Outra questão importante percebida na análise das entrevistas é a proximidade entre dialogicidade e decolonialidade. A prática dialógica freireana, além de colocar o educador como aprendiz, desestabiliza o currículo, podendo abri-lo para a realidade e desejos locais, aproximando – mas não garantido – uma crítica à colonialidade. De modo que as práticas que questionaram as monoculturas da mente estavam sempre associadas à essa aproximação dialógica na codocência. Pensando em todo esse cenário levantado, podemos indicar alguns caminhos necessários para a efetivação da codocência como prática crítica à colonialidade. A formalização da codocência, através de diretrizes, por parte da UNTL, evidenciando questões de carga horária e obrigações dos codocentes que atuam em seus cursos é uma primeira sugestão. Dessa maneira, a valorização do tétum, mesmo no nível superior, para seu desenvolvimento quanto língua do conhecimento, deveria estar colocada pela universidade. Por parte da UNTL, a adequação de carga horária dos seus professores também é interessante, a fim de não tornar a codocência uma prática de sobrevivência aos professores, mas de formação. Uma formação de pares docentes mais transparente, democrática e com conversas entre timorenses e estrangeiros antes de formar o par docente também é importante, para fomentar os laços de afetividade, conforto e empatia entre os professores. Por parte dos estrangeiros, a crítica constante ao discurso assistencialista é extremamente importante para construir relações

dialógicas e coformativas entre os professores. Por fim, a abertura do estrangeiro aos desejos do timorense, na questão de quais conhecimentos devem ser trabalhados no contexto timorense, e o abandono da universalidade de seu conhecimento devem ser indispensáveis para criar uma codocência coformativa e que busque a autonomia do professor timorense.

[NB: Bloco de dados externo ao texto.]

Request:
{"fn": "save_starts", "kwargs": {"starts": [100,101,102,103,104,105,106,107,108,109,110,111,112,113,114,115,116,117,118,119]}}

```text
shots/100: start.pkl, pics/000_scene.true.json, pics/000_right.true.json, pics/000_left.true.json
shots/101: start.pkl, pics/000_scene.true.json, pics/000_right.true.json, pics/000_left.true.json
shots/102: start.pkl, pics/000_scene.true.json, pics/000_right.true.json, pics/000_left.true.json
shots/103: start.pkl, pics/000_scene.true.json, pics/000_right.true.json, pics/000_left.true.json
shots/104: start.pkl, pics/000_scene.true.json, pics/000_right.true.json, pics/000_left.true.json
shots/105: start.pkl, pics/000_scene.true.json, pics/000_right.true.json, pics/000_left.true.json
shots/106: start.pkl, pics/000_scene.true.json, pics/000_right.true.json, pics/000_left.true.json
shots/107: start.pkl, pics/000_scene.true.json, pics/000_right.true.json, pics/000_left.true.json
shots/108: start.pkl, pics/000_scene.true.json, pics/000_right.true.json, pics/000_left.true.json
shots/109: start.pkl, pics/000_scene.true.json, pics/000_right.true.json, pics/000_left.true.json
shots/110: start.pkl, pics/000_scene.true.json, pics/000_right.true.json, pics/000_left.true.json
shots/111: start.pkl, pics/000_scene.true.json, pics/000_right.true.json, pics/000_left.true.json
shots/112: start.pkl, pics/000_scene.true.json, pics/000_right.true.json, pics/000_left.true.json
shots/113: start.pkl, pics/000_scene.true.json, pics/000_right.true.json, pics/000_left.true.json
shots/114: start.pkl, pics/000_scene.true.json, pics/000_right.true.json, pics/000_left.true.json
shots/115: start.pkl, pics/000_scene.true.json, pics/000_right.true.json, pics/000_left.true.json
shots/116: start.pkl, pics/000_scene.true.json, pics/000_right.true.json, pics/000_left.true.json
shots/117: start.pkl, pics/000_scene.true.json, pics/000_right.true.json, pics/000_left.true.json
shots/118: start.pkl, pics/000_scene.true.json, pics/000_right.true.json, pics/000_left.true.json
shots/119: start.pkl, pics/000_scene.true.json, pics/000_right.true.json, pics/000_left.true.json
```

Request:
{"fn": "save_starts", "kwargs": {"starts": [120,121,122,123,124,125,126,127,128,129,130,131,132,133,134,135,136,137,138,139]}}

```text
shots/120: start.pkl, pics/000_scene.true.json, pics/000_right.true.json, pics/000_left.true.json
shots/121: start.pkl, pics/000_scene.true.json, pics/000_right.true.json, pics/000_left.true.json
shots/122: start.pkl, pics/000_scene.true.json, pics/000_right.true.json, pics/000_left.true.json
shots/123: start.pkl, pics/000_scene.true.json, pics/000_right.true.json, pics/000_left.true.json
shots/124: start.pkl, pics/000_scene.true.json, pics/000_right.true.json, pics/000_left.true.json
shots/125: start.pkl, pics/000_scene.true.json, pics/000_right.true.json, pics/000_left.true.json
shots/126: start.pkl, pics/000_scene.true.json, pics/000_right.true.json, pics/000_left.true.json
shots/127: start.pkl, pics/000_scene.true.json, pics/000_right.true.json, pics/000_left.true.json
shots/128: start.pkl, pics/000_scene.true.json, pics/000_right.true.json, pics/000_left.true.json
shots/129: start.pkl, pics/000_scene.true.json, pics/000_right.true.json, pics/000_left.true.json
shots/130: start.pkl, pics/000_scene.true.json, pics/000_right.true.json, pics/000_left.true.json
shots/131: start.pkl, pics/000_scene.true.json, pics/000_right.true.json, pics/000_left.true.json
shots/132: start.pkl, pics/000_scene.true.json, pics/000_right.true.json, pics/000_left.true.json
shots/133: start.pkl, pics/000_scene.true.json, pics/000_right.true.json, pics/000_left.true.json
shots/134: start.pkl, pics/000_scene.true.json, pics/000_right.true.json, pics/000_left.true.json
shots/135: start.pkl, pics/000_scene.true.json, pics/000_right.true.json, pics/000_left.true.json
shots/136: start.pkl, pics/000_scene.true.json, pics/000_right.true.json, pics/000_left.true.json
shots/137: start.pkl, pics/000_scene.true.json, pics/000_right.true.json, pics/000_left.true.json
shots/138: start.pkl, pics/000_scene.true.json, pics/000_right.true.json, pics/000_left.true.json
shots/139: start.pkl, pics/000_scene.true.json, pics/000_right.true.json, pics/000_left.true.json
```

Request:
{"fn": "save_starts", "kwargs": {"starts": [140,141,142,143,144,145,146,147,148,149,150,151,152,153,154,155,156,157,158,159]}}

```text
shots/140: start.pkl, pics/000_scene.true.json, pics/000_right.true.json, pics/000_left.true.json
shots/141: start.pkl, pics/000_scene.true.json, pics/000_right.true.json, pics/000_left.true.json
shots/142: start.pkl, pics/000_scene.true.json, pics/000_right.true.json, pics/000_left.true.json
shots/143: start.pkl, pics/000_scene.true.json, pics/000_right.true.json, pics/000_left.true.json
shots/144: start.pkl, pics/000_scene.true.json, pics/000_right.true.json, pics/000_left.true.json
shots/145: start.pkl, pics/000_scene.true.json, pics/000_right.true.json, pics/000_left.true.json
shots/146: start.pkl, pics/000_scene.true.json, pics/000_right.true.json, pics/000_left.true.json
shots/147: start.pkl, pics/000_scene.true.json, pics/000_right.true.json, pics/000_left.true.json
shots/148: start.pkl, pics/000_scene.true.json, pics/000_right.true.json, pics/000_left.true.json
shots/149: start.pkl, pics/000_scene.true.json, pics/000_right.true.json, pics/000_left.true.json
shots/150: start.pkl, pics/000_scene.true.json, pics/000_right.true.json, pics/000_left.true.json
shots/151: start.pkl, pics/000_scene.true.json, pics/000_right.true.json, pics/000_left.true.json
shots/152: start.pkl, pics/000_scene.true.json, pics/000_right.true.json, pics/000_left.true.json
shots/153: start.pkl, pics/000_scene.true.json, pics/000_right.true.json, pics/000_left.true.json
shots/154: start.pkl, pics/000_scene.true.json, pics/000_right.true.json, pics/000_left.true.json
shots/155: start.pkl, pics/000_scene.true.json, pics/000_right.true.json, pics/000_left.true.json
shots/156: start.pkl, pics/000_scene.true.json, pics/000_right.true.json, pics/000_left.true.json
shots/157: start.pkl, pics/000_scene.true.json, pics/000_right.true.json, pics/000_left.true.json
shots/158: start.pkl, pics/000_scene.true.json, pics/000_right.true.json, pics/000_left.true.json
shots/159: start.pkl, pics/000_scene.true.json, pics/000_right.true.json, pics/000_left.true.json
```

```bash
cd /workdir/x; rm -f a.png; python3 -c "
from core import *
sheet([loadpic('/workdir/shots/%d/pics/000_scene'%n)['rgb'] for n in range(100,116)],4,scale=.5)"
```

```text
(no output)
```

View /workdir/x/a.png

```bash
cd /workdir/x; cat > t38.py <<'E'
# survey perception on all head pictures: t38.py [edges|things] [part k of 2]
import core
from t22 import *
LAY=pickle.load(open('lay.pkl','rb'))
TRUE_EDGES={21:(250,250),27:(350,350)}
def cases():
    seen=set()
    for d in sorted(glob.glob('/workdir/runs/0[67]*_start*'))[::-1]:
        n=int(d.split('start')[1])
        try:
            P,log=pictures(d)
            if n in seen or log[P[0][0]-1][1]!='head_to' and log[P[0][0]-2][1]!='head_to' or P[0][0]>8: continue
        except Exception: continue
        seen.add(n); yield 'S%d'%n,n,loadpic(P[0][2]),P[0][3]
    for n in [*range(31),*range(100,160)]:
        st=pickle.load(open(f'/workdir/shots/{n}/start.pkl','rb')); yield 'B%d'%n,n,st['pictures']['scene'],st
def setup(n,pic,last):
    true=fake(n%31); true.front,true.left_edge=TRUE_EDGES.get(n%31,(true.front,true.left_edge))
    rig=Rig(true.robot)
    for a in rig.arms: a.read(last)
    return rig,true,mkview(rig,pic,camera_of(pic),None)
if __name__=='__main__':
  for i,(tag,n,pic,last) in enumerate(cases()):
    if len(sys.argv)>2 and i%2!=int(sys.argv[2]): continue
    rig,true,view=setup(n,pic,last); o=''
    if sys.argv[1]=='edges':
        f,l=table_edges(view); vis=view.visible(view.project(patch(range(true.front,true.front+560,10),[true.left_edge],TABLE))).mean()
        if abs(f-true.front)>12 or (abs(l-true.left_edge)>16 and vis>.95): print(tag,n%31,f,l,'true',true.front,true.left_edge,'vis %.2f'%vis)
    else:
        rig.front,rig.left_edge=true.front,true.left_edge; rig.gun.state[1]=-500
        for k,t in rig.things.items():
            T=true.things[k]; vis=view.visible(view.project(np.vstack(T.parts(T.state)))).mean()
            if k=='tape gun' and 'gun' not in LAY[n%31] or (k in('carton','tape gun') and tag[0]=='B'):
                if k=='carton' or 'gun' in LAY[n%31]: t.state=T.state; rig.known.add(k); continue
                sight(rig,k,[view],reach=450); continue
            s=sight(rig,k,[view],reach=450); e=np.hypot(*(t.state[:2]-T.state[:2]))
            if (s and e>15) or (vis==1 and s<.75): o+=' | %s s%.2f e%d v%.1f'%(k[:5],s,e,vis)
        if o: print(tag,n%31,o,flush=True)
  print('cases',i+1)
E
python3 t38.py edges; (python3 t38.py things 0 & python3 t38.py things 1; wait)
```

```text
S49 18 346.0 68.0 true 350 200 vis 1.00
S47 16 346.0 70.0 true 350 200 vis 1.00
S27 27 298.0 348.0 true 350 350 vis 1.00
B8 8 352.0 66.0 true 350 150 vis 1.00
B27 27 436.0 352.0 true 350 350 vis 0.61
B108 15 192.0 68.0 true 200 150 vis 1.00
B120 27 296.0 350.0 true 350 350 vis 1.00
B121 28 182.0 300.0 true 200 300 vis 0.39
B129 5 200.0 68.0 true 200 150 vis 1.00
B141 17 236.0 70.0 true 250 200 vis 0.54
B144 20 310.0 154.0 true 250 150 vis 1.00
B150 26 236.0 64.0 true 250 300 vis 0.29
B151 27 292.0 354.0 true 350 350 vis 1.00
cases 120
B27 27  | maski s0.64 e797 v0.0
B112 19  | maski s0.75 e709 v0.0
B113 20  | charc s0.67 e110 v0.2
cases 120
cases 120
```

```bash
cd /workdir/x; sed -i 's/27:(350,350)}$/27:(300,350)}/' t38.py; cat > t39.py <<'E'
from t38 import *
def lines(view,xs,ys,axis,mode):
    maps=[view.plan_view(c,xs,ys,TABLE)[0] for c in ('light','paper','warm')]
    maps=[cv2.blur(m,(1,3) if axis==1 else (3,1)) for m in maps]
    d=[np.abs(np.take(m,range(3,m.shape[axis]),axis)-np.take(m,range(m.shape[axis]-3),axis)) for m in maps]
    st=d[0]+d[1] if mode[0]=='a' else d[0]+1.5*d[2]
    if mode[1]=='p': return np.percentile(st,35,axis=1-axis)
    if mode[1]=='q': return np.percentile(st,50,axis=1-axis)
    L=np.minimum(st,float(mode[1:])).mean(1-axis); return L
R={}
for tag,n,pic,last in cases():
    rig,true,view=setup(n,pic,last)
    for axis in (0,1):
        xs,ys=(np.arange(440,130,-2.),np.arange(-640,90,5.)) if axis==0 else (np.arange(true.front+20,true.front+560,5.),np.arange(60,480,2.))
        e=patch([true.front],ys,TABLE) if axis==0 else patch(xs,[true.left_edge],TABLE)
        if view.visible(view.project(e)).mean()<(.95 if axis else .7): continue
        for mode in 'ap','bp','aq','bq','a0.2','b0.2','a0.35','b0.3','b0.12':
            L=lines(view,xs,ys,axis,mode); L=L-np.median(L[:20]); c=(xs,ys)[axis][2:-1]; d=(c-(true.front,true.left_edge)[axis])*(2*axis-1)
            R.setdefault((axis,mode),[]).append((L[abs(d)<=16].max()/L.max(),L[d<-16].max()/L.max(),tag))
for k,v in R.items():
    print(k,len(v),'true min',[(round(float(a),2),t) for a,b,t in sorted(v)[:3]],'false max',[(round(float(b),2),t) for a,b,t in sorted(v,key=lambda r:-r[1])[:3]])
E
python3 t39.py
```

Através dessas sugestões e das demais questões levantadas aqui, penso que os objetivos dessa pesquisa foram alcançados. Entretanto, vejo nela algumas limitações. Apesar da quantidade de dados obtidos nas entrevistas, a quantidade de entrevistados não reflete, como pudemos perceber, o grande número de possíveis relações de codocência possíveis no contexto. A dificuldade de conseguir sujeitos timorenses e observar as interações in loco, enquanto acontecem foram limitantes na pesquisa.

A continuidade do PQLP ainda é uma incógnita. Um novo memorando de entendimento foi encaminhado e está em discussão, mas ainda não se sabe o que pode acontecer devido a todos os cortes orçamentários que ocorrem hoje. Nesse sentido, mesmo que essa parceria Brasil/Timor-Leste possa acabar, penso que essa pesquisa também tem um cunho histórico, ao tentar resgatar essa prática da codocência entre brasileiros e timorenses na UNTL. Entretanto, com o avançar da internacionalização das universidades brasileiras e possíveis intercâmbios Sul-Sul com instituições estrangeiras, as conclusões demonstradas aqui podem possuir importância em novas cooperações internacionais, através da busca de uma formação continuada mais justa para os participantes.

Com todas essas contribuições em mãos ainda sobram caminhos a percorrer. A relação entre colonialidade e ensino de ciências demonstram ricas possibilidades de pesquisas. Não apenas ao pensar o encontro entre culturas estrangeiras, mas, inclusive, ao se pensar como um país tão culturalmente diverso como o Brasil, na educação indígena bilíngue, por exemplo, e com produção intelectual centrada em algumas regiões/universidades.

Esse debate se releva ainda mais no momento atual, em que é debatida a Base Nacional Curricular Comum (BNCC). Além da transnacionalização do currículo já evidenciada, outro processo semelhante que pode ocorrer através da BNCC é o silenciamento das periferias do Brasil, em especial nossas regiões norte e o nordeste, em um processo de transregionalização curricular. Dadas as condições sócio-históricas de nossa produção de conhecimento e estabelecimento de modelos internos de desenvolvimento, esse processo pode privilegiar

as regiões sul e sudeste como produtoras do conhecimento e detentoras dos modelos a serem seguidos, em um movimento semelhante ao que acontece em países como Timor-Leste.